How quickly things can change in Hollywood. One day, you’re one of the world’s most widely beloved performers; the next, a poster boy for everything that is bad and cheap about an industry. It’s enough to give a person whiplash – just ask Jack Black.
Black, the peppery and eccentric star of School of Rock and Kung Fu Panda, has drawn no small amount of flak following the release of the first trailer for Minecraft. The film, a big-budget adaptation of the juggernaut video game of the same name, sees Black play a character known as “Minecraft Steve” – and attempt to impose his outsized personality on what was originally a characterless avatar. People, it’s fair to say, weren’t having it. Responses on social media were many and damning, with one widely shared Tweet claiming: “I think as a society we need to accept that Jack Black is a Chris Pratt now.” (Jurassic World star Pratt is an actor synonymous with schlocky blockbuster drek, a performer whose net favourability ratings would send a seasoned politician running for the spin doctor.)
Minecraft isn’t the only recent mark against Black’s name: just weeks ago, he was lending his name and voice to Borderlands, another insipid video-game adaptation that some people averred was the worst movie of the year. Shortly before that, we have his regrettable rift with Tenacious D bandmate Kyle Gass: after Gass made a joke about Donald Trump’s attempted assassination on stage, Black seemingly called an end to their decades-long collaboration, abandoning the band’s tour midway through. (He has since suggested a reunion may happen, but the reputational damage was done – over a controversy that would have otherwise blown over in a matter of days.) Black’s stock has never been lower. But for all his admirable idiosyncrasies as an actor, this fall from grace (dare we call it the Black Death?) has been a long time coming.
The fact is, Black has always walked a fine line when it comes to the public’s favour.

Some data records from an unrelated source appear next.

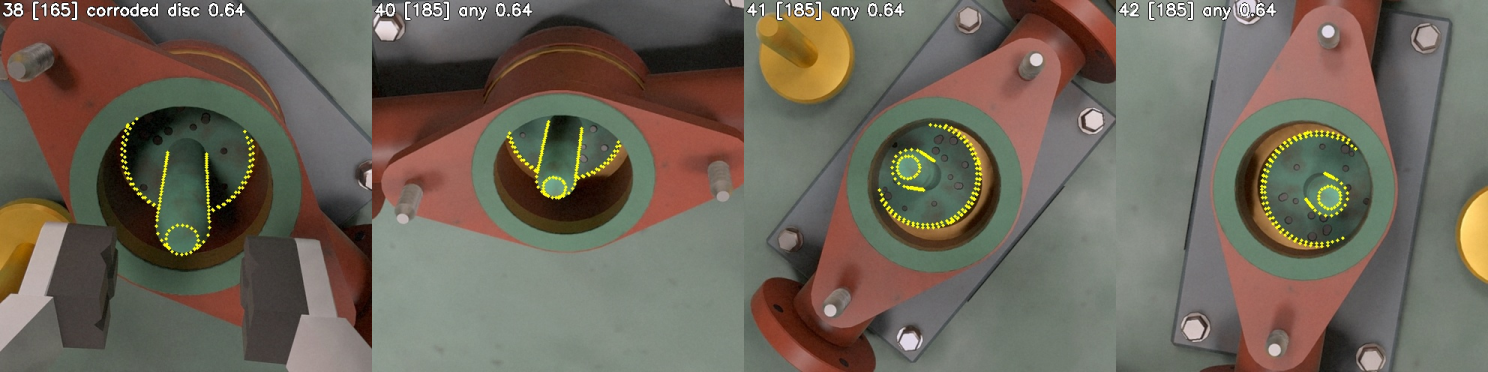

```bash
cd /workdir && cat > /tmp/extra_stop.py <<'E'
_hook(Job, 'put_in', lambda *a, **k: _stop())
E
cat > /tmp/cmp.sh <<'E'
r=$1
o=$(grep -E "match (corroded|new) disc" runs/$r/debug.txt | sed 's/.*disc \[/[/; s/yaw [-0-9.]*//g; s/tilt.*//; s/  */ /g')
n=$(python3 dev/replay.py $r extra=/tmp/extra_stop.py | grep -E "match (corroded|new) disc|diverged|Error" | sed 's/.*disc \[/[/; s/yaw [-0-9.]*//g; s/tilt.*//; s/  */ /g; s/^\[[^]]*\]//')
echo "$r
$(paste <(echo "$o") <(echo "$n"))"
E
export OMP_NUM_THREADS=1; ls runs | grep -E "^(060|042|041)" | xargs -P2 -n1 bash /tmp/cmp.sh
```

Even his finest performances – School of Rock being the consensus-approved apex – skirted the line between greatness and irritation, between charming effervescence and insufferable look-at-me-ism. Black’s first noteworthy role was in music nerd romcom High Fidelity, stealing scenes as an obnoxious record shop clerk. Then, as School of Rock’s Dewey Finn, a failed wannabe rockstar turned faux-substitute teacher, Black ossified his onscreen persona, that of a too-enthusiastic manchild with a manic theatricality. But even in his heyday, Black was never particularly discerning about the projects he would put his name to. School of Rock sits among poorly received films such as Shallow Hal, Nacho Libre, The Holiday, Year One, and Gulliver’s Travels in Black’s earlier oeuvre. As the years went by, he increasingly devoted his time to child-friendly studio adaptations – Goosebumps, the Jumanji remakes, The Super Mario Bros Movie and a handful of Kung Fu Panda sequels. It’s not like Borderlands and Minecraft represent some cheapening of his brand, so much as a natural continuation of it.
It’s a shame, partly because Black has long been an unproblematic and affably offbeat counterpoint to the usual Hollywood celebrity mould. You don’t see too many celebrities devote hours to making endearingly gauche video game content, as Black did for years on his now-dormant YouTube channel Jablinski Games. (To some extent, his penchant for terrible video game movies can be attributed to a sincere love of the source material.) He is also, to his credit, one of the rare larger actors who has escaped Hollywood’s body-size pigeonholing, taking on roles that seldom make a point or joke of his appearance.
But mostly it’s a shame because somewhere in Black’s cartoonish excess, there lies an actor of real and delicate talent. In Richard Linklater’s 2011 biopic Bernie, we got a glimpse of the career Black may have pursued in another reality: his performance, as an effete out-of-town huckster who befriends and murders curmudgeonly senior Shirley MacLaine, was masterful and uncharacteristically transformative. He has tried flexing his wings elsewhere – a restrained dramatic turn in Peter Jackson’s King Kong, a nuanced voice role in Richard Linklater’s Apollo 10½: A Space Age Childhood – but Bernie is the most potent evidence of just how much Black has to offer. That was, though, over a decade ago. Recently, Black’s name only conjures to mind images of him sitting in front of a garish Borderlands placard, or of him standing alongside Lizzo in The Mandalorian – a woeful cameo that many saw as the Star Wars spin-off’s queasy nadir.
The bright side, for Black, is that it isn’t over. In Hollywood, you’re only ever one comeback away from the bosom of the public’s affection. He has the talent to bounce back, and, despite the social media backlash, a fair amount of public goodwill that could yet be excavated. For now though, it’s clear something needs to change – lest the phrase “a Jack Black movie” turn into cinema’s most forboding warning sign.